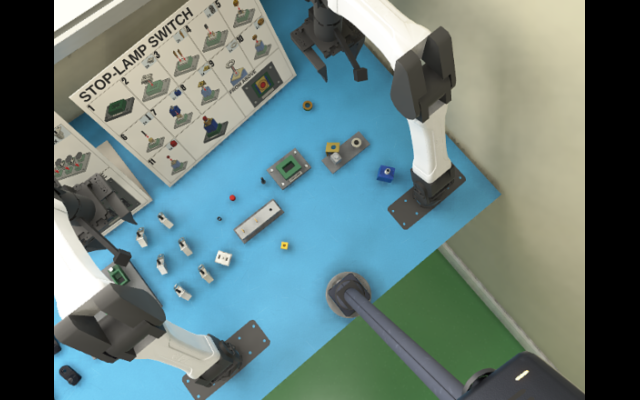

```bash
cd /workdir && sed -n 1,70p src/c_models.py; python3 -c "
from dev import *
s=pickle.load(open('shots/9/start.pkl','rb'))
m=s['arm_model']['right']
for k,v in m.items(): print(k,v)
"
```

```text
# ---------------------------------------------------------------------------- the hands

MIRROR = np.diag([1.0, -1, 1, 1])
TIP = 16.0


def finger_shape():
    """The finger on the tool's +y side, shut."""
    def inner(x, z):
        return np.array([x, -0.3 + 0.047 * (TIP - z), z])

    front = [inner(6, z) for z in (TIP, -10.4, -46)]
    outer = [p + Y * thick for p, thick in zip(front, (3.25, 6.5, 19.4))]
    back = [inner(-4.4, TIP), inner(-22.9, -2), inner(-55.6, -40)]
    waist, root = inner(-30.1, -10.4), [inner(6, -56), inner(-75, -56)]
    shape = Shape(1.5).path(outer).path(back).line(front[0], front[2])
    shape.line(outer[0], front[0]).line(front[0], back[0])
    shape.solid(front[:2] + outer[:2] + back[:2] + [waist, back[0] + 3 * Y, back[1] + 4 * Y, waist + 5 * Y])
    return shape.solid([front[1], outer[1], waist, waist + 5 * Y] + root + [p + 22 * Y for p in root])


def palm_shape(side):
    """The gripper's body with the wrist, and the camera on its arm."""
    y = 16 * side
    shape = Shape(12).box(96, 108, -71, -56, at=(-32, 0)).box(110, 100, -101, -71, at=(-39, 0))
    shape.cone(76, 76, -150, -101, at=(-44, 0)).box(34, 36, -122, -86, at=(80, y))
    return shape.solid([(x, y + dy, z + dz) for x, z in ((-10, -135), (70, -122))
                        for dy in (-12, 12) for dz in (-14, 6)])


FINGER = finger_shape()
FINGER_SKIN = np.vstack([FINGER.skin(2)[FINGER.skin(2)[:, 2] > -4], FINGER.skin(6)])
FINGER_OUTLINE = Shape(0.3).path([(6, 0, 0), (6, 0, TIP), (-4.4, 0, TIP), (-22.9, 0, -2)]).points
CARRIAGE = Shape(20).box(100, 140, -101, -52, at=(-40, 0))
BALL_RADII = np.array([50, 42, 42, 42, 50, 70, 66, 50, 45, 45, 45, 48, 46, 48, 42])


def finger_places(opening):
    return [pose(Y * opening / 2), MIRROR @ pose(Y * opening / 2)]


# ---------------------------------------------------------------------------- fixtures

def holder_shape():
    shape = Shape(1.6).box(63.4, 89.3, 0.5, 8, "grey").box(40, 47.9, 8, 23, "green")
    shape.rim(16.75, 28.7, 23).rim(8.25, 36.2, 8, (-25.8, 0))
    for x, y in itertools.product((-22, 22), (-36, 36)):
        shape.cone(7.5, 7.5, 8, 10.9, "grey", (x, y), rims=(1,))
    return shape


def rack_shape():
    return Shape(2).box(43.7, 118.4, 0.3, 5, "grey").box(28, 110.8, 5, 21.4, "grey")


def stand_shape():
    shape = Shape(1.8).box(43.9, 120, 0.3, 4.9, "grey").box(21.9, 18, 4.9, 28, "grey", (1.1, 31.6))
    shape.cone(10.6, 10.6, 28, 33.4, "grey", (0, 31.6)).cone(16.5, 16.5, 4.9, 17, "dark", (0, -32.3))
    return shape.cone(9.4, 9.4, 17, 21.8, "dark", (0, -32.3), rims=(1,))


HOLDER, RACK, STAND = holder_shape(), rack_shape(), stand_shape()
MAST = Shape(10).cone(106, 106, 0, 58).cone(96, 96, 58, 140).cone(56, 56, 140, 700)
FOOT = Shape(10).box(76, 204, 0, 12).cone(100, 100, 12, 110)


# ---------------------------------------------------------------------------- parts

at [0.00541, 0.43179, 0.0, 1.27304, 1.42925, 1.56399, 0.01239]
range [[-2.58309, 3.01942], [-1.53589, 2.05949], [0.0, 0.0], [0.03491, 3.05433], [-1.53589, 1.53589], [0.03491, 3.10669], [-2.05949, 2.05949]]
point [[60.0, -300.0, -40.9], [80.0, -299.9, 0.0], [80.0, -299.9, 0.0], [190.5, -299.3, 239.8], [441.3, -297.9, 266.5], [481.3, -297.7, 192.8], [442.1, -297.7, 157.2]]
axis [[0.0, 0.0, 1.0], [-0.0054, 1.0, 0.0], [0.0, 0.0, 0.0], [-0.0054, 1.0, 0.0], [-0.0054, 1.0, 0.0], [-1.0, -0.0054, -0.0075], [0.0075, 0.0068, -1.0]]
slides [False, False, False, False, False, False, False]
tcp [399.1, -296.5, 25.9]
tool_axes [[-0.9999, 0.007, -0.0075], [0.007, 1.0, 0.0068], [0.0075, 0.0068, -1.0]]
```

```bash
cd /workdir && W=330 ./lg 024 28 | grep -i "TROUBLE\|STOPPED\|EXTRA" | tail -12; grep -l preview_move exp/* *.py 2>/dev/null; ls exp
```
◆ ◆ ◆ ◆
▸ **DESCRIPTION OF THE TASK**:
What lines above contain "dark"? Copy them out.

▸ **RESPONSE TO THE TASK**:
    shape.cone(10.6, 10.6, 28, 33.4, "grey", (0, 31.6)).cone(16.5, 16.5, 4.9, 17, "dark", (0, -32.3))
    return shape.cone(9.4, 9.4, 17, 21.8, "dark", (0, -32.3), rims=(1,))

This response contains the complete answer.